Alguns minutos de sono podem trazer benefícios para a memória, o bem-estar e a produtividade no trabalho
Mesmo em tempos de guerra, com bombas caindo sobre sua cabeça, Winston Churchill não abria mão de tirar uma soneca no meio da tarde. Às 17 horas em ponto, hora do chá (que ele não apreciava muito), o primeiro-ministro do Reino Unido parava tudo para dormir um pouquinho. Acordava, tomava banho, comia alguma coisa, bebia também, e voltava a trabalhar incessantemente até a 1 da manhã. “Quem adere ao hábito ganha dois dias em vez de um”, costumava dizer. No Brasil, um dos grandes propagadores do sono vespertino é o ex-presidente Fernando Henrique Cardoso. Ele cochilava por quinze a vinte minutos em um dos sofás do Palácio da Alvorada, em Brasília. “Faz um bem danado”, disse em 1998. Por acaso ou não, Churchill viveu até os 90 anos. FHC está firme, forte e lúcido aos 89.
A ciência acaba de ratificar o papel essencial da sesta para o metabolismo. O mais recente trabalho sobre o assunto, publicado na revista científica americana General Psychiatry, mostrou que deitar um pouquinho que seja durante o dia melhora a capacidade cognitiva (percepção, memória, juízo e raciocínio). Os pesquisadores avaliaram os padrões de sono de 2 214 pessoas saudáveis com 60 anos ou mais. Destas, 1 534 tinham o hábito de tirar uma soneca vespertina regular, enquanto 680 não. Todas foram submetidas a testes para rastreamento de demências e funções cerebrais. O grupo do cochilo apresentou pontuações mais altas na consciência, fluência verbal e memória, em comparação com os demais. O benefício se estende para os mais jovens. Estudo anterior, conduzido pela agência espacial americana, a Nasa, demonstrou que homens e mulheres de diversas faixas etárias que repousavam por aproximadamente vinte minutos depois do almoço têm a capacidade de raciocínio e memória aumentada em 34%, além da habilidade para tomar decisões estimulada em 54%.

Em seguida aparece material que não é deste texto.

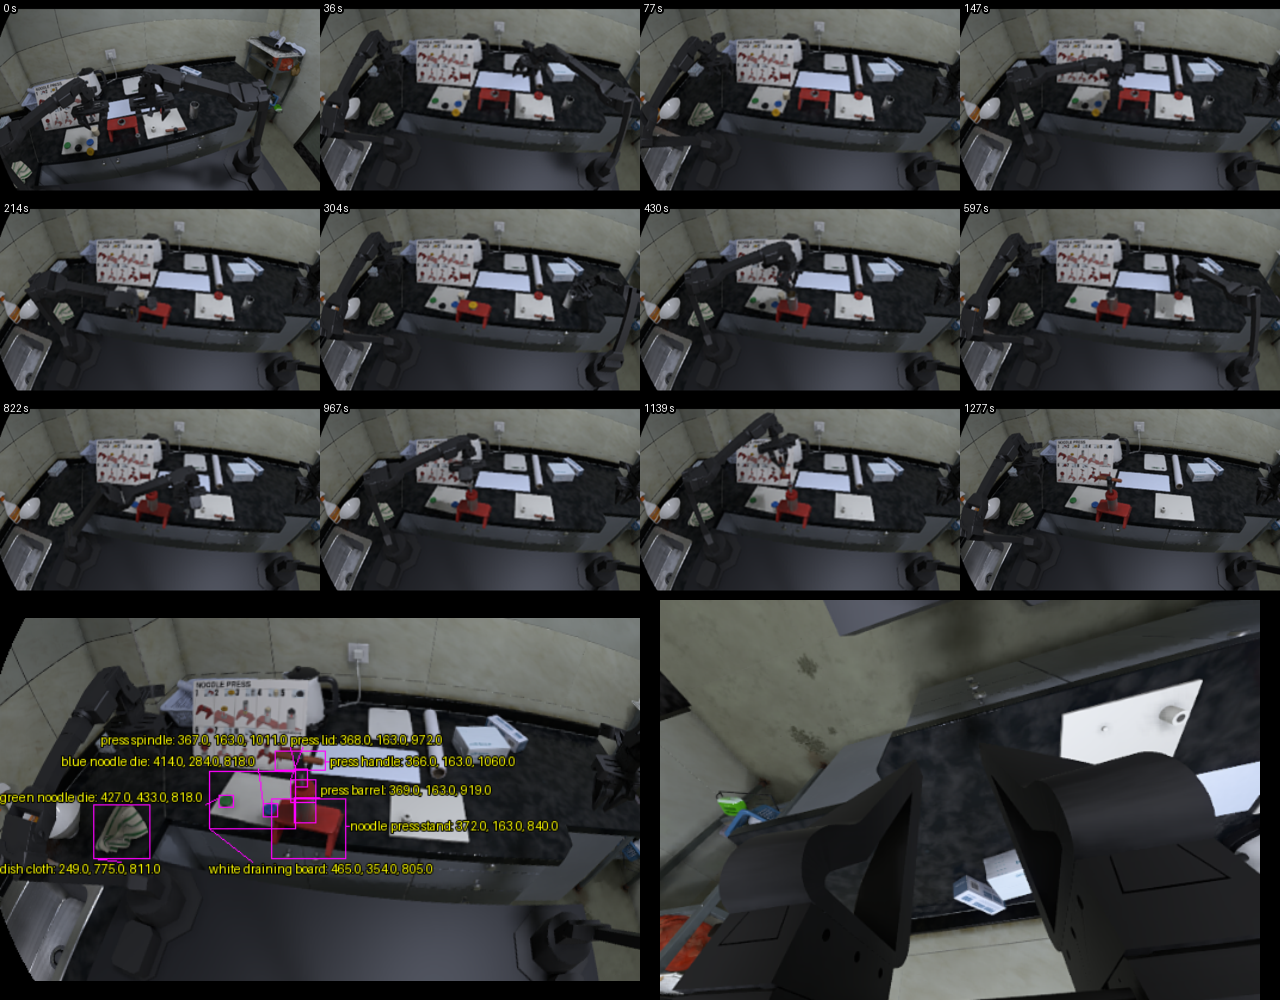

A explicação é simples. “O sono curto dá um rápido combustível para ficarmos ativos”, diz a biomédica Monica Andersen, diretora do Instituto do Sono: “É como se ele restaurasse as funções cerebrais que foram utilizadas até então”. Para fazer bem, no entanto, um cochilo tem de ser um cochilo mesmo, breve. Ou seja, não pode durar muito. Diz a bióloga Claudia Moreno, vice-presidente da Associação Brasileira do Sono: “O tempo ideal é de até trinta minutos”. Mais do que isso, pode roubar o sono da noite, esse, sim, com a função de restabelecer o organismo por completo.
A soneca é tão antiga quanto os romanos, que amavam a chamada “sexta hora” — um rápido sono na sexta hora do dia, depois do amanhecer, por volta do meio-dia. Foi daí que surgiu a expressão “sesta”. Até a invenção da lâmpada elétrica, no século XIX, os adultos costumavam dormir em duas etapas, uma durante o dia, outra à noite. A luz artificial permitiu às fábricas manter os funcionários no trabalho por mais horas e eles passaram a voltar para casa só à noite para dormir. Os novos conhecimentos agora deflagraram um movimento inverso. Tem se tornado cada vez mais comum grandes corporações estimularem a soneca entre seus funcionários em pleno expediente de trabalho. Empresas como Uber, Google, Facebook, Nike e Mercedes-Benz instalaram espaços dedicados para rápidos descansos em suas sedes, visando aumentar a produtividade e a criatividade dos funcionários. “Nenhum local de trabalho está completo sem um cochilo”, disse David Radcliffe, vice-presidente de serviços imobiliários e locais de trabalho do Google. De fato, ninguém mais dorme no ponto.